Abundant Living Vol. V, Issue 40

“Hilli-ho!  Clear away, my lads, and let’s have lots of room here!” . . . It was 7 p.m. on Christmas Eve and old Mr. Fezziwig from his high perch had ordered work to cease and summoned his young apprentices to prepare the warehouse for a party.  The scene is from Charles Dickens’ A Christmas Carol and it occurs when the Ghost of Christmas Past takes Ebenezer Scrooge back to a time when he was a young apprentice working for Fezziwig, his most admired mentor.  Dickens describes the young lads’ response to their boss’s command this way:  There was nothing they wouldn’t have cleared away, or couldn’t have cleared away, with old Fezziwig looking on.  It was done in a minute.  Every movable was packed off, as if it were dismissed from public life for evermore; the floor was swept and watered, the lamps were trimmed, fuel was heaped upon the fire; and the warehouse was as snug, and warm, and dry, and bright a ball-room, as you would desire to see upon a winter’s night. 

Such respect!  Had Fezziwig led the young lads to the edge of a cliff and beckoned them to jump they likely would have done so.  What was it about him?  Well, here’s what Scrooge himself said of his old boss to the Ghost:  “He has the power to render us happy or unhappy; to make our service light or burdensome; a pleasure or a toil.  Say that his power lies in words and looks; in things so slight and insignificant that it is impossible to add and count ’em up:  what then?  The happiness he gives, is quite as great as if it cost a fortune.”

Think for a moment of someone in your own life who wielded such influence, commanded such respect – who you would jump off a cliff for.  Was it a parent, grandparent, teacher, boss?  What are some adjectives that  would describe that person’s character.  Recall if you can the “things so slight and insignificant that it is impossible to add and count ’em up. . .” 

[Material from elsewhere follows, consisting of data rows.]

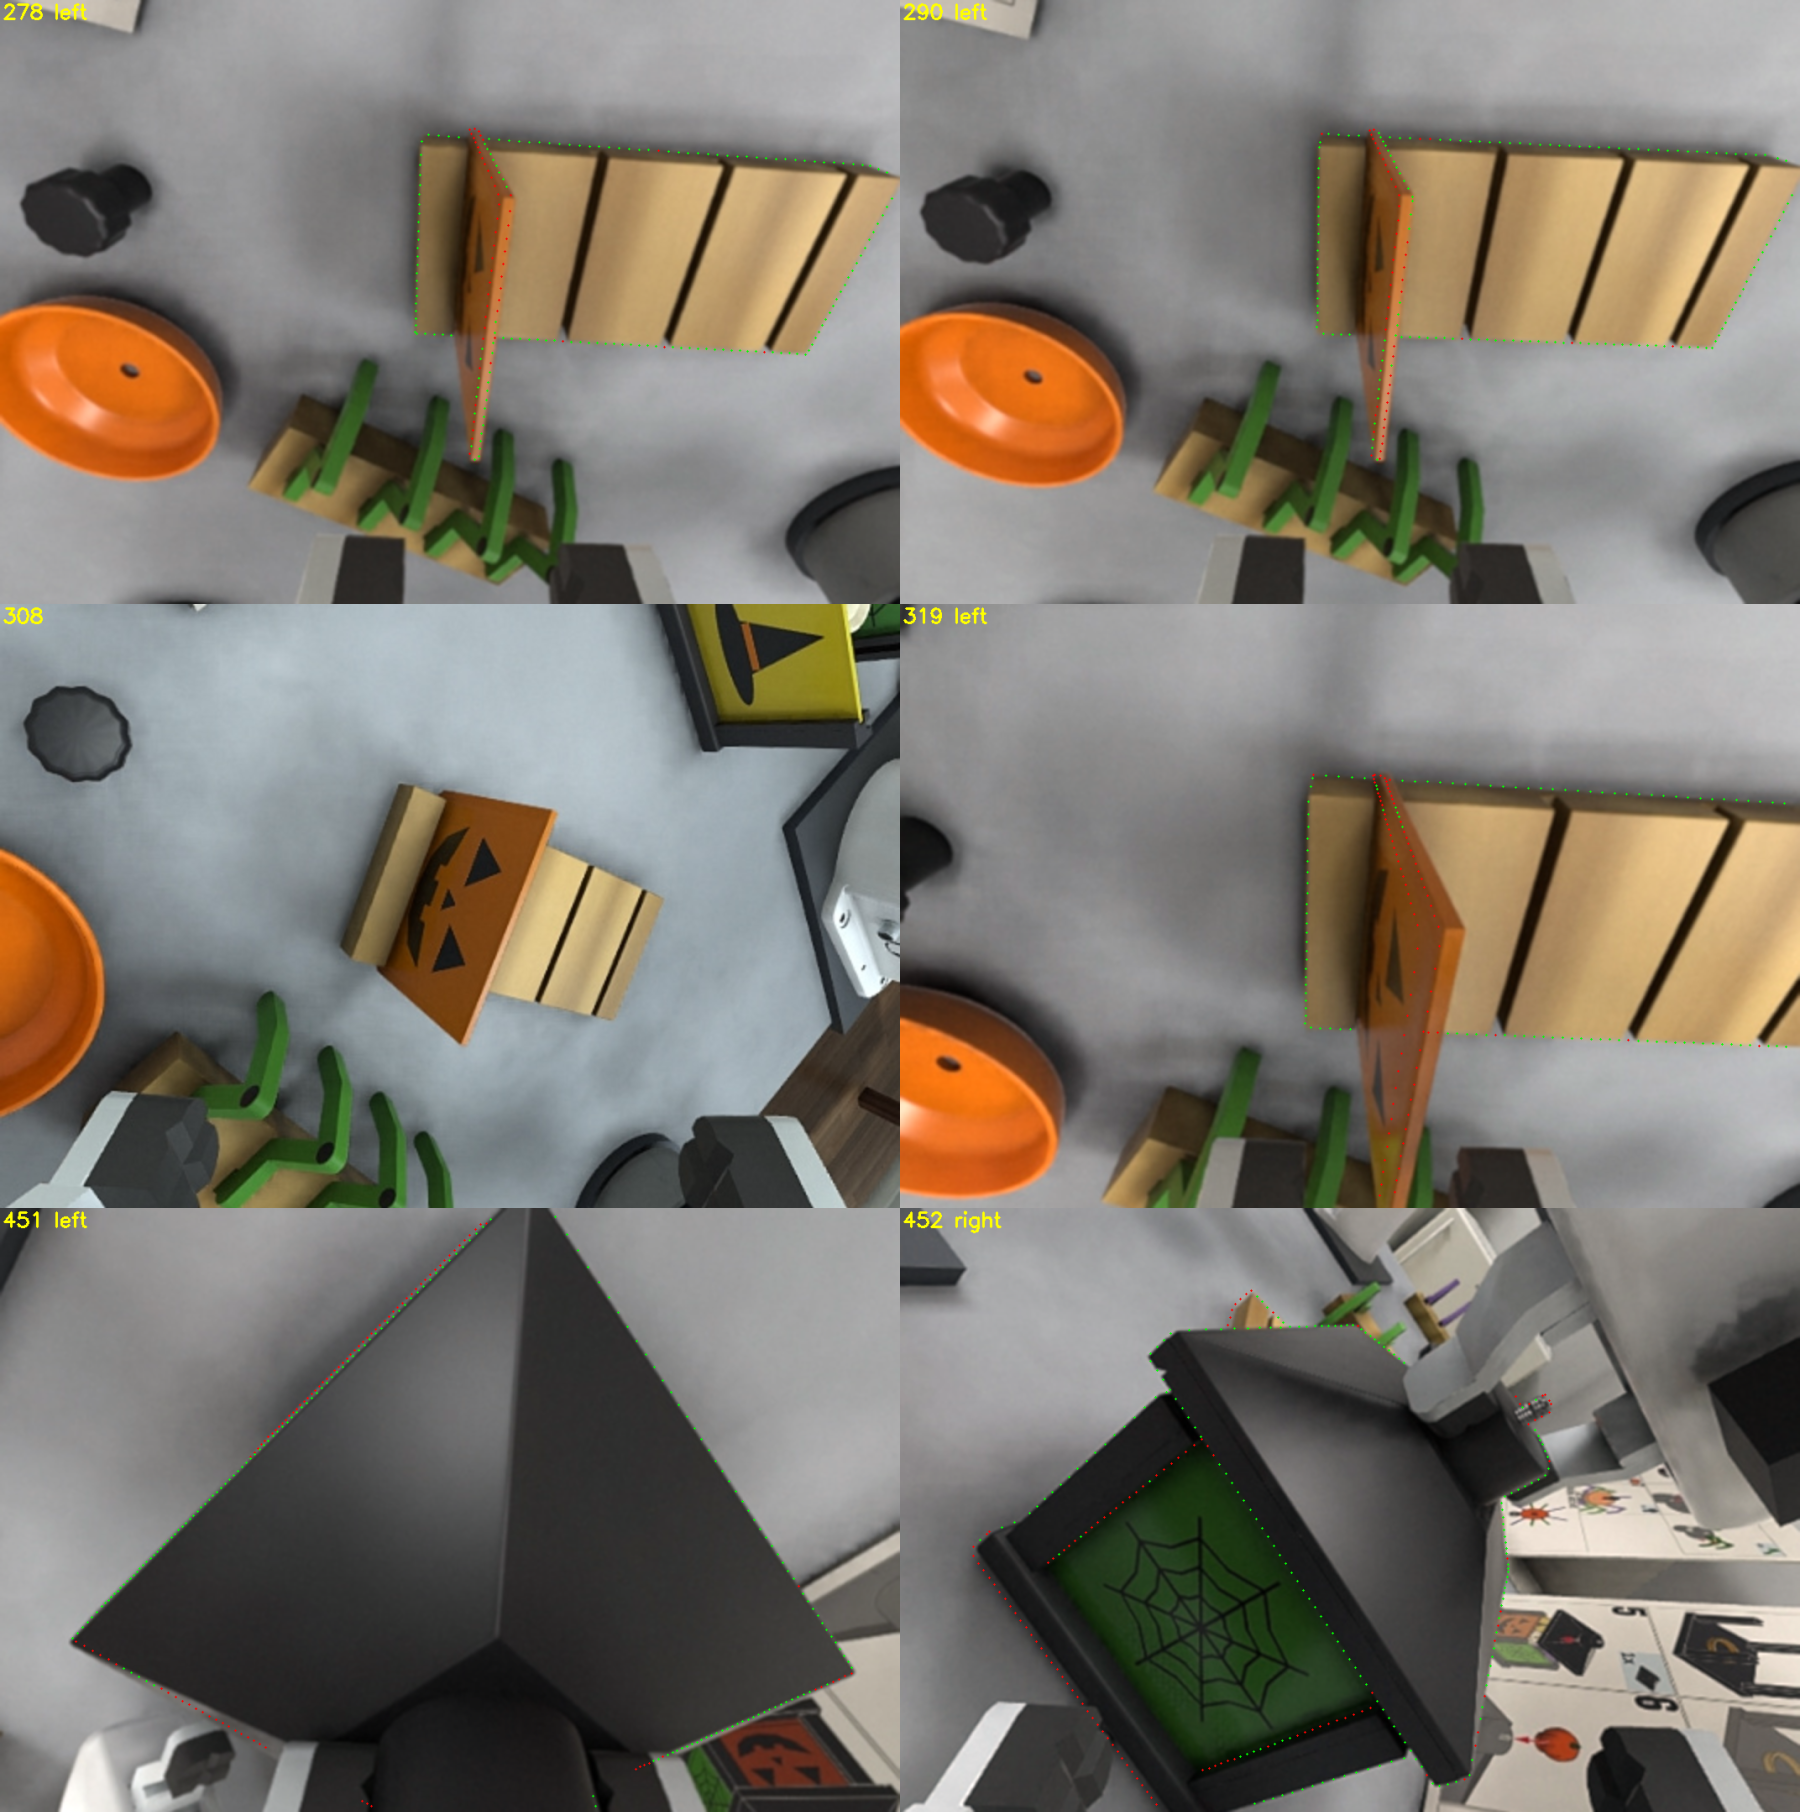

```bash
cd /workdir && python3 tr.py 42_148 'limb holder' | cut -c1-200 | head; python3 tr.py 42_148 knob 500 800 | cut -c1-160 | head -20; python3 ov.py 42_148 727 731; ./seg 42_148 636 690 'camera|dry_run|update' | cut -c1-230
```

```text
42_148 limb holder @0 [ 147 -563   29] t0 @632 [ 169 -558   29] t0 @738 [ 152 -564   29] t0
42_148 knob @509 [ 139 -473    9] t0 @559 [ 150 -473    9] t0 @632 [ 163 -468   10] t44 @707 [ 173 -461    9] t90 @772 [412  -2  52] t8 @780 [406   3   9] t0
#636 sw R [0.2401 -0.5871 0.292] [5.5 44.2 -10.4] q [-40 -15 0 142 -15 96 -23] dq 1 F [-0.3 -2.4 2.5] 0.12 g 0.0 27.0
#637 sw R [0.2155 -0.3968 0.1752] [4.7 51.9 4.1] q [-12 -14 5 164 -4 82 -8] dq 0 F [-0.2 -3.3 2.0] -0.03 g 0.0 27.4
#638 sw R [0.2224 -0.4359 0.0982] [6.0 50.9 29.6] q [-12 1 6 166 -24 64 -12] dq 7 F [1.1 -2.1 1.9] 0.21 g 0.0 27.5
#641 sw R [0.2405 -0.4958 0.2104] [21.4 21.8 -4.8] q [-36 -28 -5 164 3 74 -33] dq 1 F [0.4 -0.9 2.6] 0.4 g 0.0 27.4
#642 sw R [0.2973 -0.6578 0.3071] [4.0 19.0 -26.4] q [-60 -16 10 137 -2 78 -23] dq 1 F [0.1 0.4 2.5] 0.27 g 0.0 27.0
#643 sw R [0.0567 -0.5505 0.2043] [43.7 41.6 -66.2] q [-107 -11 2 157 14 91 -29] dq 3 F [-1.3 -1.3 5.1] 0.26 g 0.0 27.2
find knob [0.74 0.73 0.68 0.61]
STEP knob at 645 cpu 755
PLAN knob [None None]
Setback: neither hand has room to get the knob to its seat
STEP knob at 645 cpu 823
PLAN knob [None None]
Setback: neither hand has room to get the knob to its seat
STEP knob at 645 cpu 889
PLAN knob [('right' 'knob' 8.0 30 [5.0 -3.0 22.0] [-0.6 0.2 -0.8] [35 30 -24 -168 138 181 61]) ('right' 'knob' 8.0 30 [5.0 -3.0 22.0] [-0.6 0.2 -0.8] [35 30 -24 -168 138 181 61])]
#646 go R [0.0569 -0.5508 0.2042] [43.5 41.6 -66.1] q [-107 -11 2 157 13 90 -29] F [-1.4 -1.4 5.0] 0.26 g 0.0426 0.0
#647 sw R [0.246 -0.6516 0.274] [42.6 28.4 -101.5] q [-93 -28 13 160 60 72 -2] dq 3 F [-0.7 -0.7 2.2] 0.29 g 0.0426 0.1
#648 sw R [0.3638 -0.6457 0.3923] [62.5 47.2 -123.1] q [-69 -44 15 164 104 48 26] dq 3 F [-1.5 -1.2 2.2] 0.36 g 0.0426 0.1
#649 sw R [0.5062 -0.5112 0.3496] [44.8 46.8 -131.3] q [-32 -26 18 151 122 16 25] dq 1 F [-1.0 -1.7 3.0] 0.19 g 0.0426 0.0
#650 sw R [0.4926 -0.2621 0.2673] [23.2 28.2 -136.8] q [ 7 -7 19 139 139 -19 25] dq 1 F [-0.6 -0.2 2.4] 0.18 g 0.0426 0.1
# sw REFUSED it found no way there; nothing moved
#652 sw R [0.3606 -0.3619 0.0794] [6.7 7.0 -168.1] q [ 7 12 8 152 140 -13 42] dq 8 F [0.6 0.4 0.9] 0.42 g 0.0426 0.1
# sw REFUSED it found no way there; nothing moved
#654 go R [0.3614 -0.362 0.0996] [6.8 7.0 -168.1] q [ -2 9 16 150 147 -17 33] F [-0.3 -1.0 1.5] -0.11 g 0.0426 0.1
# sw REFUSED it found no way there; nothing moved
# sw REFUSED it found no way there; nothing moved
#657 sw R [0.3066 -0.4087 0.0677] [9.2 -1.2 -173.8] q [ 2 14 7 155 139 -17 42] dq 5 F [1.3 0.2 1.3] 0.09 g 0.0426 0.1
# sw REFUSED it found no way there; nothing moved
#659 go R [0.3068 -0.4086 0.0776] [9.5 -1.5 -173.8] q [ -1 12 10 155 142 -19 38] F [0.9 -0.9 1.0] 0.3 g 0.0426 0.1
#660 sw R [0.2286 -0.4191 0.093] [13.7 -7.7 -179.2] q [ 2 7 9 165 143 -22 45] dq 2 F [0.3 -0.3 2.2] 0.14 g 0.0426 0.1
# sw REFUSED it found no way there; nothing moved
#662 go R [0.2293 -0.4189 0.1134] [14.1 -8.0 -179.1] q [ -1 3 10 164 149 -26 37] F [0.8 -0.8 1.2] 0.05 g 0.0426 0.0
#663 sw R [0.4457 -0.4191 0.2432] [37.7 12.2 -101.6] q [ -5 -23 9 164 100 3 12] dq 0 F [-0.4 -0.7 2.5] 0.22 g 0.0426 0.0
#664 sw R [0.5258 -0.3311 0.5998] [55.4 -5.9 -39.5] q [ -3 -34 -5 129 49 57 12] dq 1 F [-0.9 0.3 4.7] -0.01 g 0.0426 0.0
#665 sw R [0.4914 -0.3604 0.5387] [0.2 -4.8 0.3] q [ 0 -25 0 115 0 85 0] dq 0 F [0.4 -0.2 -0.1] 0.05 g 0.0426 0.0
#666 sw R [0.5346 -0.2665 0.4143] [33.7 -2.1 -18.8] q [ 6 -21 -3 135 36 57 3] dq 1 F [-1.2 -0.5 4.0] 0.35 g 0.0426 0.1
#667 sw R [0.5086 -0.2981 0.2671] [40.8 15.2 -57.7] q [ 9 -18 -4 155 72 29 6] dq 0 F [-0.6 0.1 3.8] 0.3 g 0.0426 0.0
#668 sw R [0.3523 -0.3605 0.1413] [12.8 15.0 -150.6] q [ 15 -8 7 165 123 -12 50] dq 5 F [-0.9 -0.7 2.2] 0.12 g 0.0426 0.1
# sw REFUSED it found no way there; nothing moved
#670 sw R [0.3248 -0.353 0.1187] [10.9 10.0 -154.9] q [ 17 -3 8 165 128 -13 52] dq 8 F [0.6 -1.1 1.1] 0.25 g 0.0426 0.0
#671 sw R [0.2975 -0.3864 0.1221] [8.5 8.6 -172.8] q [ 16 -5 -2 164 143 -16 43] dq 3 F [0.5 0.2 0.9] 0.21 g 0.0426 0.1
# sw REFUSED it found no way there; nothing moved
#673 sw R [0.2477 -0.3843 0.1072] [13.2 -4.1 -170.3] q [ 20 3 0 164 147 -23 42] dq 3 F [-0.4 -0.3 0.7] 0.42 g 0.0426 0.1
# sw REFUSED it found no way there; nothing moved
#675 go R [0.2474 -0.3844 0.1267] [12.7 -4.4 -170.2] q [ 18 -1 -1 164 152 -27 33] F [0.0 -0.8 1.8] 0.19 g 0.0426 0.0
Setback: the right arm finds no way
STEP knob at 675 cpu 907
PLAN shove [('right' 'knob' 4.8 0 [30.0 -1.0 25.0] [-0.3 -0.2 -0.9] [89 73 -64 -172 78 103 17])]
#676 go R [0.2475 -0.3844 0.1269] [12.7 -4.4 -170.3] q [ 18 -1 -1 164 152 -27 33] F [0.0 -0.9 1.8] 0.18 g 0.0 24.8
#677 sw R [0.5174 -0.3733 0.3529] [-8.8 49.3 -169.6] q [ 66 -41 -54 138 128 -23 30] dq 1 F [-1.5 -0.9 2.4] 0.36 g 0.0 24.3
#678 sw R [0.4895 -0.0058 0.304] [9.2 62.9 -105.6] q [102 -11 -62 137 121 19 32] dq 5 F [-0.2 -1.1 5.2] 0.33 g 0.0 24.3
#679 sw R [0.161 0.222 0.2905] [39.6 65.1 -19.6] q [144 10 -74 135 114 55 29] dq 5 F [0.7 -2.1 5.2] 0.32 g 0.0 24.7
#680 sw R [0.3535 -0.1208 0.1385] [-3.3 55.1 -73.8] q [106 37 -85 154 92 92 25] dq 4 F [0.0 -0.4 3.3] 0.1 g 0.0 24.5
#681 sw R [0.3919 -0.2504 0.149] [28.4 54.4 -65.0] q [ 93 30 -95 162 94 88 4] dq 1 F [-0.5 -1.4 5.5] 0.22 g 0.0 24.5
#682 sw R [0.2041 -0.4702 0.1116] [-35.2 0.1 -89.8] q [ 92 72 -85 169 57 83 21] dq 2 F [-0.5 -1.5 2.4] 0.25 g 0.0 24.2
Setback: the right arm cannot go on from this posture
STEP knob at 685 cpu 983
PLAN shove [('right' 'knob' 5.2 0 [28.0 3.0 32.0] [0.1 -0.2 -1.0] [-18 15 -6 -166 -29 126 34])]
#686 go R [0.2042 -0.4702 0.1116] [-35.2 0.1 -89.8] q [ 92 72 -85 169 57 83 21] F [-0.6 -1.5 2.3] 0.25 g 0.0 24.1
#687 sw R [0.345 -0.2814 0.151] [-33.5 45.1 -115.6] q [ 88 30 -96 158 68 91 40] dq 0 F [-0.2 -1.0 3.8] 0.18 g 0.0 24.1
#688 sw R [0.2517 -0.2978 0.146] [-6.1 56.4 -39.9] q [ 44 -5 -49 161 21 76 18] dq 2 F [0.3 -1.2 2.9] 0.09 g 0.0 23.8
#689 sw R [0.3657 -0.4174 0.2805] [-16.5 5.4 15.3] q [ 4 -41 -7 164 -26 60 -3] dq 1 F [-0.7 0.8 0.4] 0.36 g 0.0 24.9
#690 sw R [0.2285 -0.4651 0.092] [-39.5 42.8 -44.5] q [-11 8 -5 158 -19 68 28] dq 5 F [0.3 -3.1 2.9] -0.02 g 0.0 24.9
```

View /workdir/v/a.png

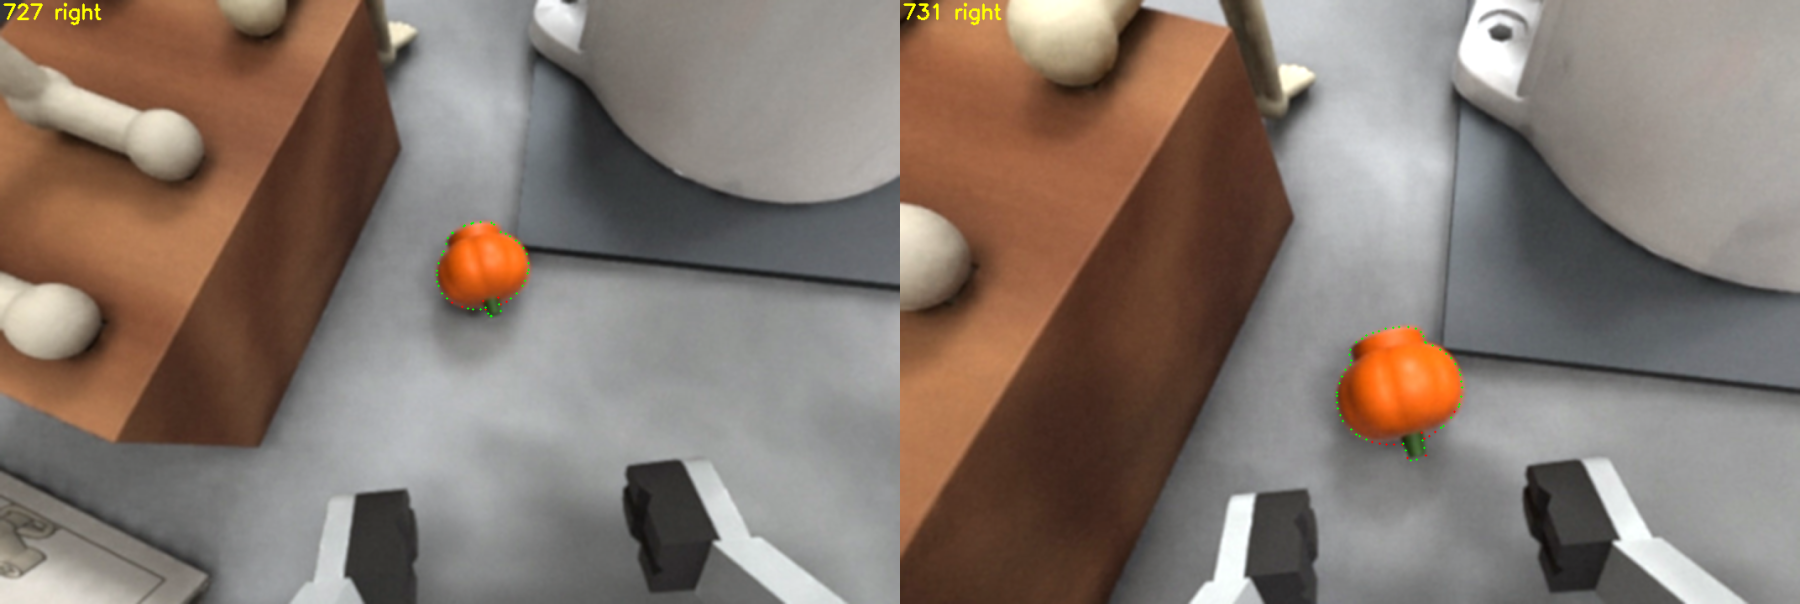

Yet, in spite of having such an extraordinary role model as Fezziwig, old Scrooge didn’t get it.  Otherwise he would not have become such a miserable self-centered miser.  It required warnings from the ghost of his former partner, Jacob Marley, plus three other ghosts to remind him of the past, present and future of his life before he began to integrate Fezziwig’s character into his own. 

Now, think again of that someone in your life.  Have you found ways to integrate that person’s character into your own?  If you have you’ve become a great role model just like Fezziwig – and you might be surprised  who would be willing to jump off a cliff for you.